Caracas | Ap.- El presidente Hugo Chávez planea comenzar la construcción de la primera fábrica Kalashnikov en el hemisferio occidental, sembrando temores de que podría comenzar a armar a "revolucionarios" con miles de los legendarios fusiles de asalto rusos.
Chávez niega que tenga tales intenciones, asegurando que su gobierno compró 100.000 fusiles de asalto AK-103 de fabricación rusa y una licencia para fabricar los Kalashnikov para defender su país del "más poderoso imperio de la historia", dijo en alusión a Estados Unidos.
Sus opositores son escépticos ante las incesantes acusaciones de Chávez respecto a una inminente invasión de Washington.
Muchos sospechan que el ex teniente coronel planea utilizar la fábrica de Kalashnikov, cuya instalación anunció la semana pasada, para proveer armas a sus aliados, entre ellos Cuba y Bolivia, al tiempo que forja una alianza militar contra Washington.

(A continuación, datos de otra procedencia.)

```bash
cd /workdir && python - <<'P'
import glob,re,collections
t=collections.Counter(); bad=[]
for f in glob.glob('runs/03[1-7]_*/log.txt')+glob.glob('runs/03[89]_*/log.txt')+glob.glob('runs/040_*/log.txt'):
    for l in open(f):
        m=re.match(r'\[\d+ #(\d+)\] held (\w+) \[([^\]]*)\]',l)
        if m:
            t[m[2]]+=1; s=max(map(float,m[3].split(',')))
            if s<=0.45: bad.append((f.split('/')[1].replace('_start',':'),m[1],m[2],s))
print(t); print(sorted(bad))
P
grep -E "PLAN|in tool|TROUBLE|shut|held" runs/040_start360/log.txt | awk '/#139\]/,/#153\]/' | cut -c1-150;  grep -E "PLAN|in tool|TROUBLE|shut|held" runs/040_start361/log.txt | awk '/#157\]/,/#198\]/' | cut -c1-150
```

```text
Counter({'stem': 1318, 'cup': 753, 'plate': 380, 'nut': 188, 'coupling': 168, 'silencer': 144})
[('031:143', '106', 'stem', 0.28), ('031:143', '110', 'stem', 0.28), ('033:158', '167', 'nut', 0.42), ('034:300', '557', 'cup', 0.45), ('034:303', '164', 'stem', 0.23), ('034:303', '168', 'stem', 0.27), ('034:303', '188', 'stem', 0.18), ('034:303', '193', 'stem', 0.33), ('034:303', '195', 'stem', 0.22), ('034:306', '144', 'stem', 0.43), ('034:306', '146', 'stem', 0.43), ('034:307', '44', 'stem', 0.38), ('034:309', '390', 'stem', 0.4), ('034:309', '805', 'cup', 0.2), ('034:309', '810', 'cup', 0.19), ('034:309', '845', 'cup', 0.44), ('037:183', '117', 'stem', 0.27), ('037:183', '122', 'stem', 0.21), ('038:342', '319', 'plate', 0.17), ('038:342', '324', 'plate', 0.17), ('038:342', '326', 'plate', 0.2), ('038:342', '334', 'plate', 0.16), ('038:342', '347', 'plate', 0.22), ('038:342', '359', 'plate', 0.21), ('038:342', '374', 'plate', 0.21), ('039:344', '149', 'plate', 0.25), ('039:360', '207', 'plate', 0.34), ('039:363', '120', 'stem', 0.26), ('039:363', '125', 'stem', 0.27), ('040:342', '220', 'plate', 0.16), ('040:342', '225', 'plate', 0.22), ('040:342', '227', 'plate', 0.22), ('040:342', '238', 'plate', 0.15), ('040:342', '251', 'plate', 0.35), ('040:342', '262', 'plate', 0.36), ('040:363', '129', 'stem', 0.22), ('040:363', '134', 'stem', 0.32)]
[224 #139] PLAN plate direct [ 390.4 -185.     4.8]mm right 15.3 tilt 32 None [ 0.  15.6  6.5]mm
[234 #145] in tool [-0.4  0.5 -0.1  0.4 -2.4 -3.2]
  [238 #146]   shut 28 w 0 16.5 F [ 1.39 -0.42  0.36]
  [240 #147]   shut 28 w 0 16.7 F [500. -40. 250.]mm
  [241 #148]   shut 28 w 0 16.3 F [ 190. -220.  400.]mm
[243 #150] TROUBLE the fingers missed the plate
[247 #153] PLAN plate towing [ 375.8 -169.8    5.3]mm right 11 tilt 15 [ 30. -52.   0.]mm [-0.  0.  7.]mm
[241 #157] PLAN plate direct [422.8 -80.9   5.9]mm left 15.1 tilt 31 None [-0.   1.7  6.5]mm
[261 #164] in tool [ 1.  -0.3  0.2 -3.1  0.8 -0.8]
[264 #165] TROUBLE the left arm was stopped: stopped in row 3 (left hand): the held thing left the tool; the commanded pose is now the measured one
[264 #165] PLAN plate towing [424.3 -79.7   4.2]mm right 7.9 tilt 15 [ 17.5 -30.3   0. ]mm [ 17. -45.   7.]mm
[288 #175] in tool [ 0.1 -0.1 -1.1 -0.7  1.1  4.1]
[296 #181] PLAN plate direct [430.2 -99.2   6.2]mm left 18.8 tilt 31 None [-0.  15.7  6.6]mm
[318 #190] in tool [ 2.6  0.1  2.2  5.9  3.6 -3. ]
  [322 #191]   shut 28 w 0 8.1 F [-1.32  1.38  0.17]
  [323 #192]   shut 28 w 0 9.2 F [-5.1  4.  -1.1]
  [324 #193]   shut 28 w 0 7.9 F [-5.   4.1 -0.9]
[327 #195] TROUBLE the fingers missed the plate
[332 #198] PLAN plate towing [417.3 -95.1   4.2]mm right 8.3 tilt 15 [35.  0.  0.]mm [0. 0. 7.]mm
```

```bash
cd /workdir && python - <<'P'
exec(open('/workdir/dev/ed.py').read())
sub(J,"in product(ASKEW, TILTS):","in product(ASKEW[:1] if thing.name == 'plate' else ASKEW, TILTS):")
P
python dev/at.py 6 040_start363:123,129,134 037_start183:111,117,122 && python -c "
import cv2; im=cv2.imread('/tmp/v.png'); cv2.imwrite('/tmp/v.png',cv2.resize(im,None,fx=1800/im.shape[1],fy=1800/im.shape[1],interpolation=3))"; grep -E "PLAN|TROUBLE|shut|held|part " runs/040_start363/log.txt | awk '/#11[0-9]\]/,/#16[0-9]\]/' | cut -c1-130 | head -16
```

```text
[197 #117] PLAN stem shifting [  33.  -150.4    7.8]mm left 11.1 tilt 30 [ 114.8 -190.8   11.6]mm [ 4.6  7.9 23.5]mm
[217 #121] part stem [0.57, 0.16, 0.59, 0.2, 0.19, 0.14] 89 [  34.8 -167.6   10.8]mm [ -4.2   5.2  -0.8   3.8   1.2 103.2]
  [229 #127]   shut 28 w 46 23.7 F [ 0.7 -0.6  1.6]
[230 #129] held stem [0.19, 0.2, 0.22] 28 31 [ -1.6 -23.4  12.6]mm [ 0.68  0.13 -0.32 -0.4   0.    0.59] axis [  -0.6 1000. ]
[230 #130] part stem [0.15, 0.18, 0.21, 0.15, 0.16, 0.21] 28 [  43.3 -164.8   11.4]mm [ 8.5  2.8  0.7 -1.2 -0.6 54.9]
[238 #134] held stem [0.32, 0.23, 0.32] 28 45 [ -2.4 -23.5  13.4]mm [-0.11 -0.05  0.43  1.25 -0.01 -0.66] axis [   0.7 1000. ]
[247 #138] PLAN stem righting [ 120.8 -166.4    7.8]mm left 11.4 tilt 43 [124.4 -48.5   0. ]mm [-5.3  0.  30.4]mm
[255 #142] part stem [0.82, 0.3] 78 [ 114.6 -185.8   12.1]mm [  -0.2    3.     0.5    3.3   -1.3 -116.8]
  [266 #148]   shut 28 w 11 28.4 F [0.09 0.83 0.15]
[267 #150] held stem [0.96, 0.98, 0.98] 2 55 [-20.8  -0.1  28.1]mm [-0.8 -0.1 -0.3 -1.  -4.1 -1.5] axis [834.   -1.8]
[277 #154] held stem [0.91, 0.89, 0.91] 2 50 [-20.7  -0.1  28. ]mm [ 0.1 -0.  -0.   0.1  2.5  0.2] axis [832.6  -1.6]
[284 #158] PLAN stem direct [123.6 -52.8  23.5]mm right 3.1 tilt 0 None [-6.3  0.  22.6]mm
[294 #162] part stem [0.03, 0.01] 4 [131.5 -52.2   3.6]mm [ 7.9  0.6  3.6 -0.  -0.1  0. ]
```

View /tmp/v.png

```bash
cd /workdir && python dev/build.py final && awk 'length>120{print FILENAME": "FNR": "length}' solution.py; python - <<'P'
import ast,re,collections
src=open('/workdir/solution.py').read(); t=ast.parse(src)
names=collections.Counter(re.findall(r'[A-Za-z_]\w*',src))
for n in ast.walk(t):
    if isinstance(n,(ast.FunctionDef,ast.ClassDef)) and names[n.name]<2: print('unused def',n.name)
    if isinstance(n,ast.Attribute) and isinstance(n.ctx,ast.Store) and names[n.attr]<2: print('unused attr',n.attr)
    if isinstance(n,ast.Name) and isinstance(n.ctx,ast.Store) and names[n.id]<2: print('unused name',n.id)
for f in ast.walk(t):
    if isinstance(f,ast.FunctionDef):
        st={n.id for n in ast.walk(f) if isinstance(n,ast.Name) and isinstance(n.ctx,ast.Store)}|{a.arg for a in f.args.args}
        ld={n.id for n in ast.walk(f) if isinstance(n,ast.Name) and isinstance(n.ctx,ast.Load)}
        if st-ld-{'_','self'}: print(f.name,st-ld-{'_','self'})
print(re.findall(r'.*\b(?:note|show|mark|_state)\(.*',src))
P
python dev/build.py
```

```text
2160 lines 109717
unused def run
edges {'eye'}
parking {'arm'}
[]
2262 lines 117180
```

Los primeros 30.000 Kalashnikovs están Venezuela, mientras el resto llegará antes de finalizar el año.
Chávez ha asegurado que "correrá sangre venezolana" si Estados Unidos invade Cuba o Bolivia, pero el líder nunca ha afirmado que Venezuela proveerá las armas.
Chávez niega vehementemente que la reciente adquisición de equipo militar --estimada en 2,7 miles de millones de dólares-- constituya un incremento del potencial bélico o que él represente una amenaza a la estabilidad regional, como aseguran autoridades de Estados Unidos.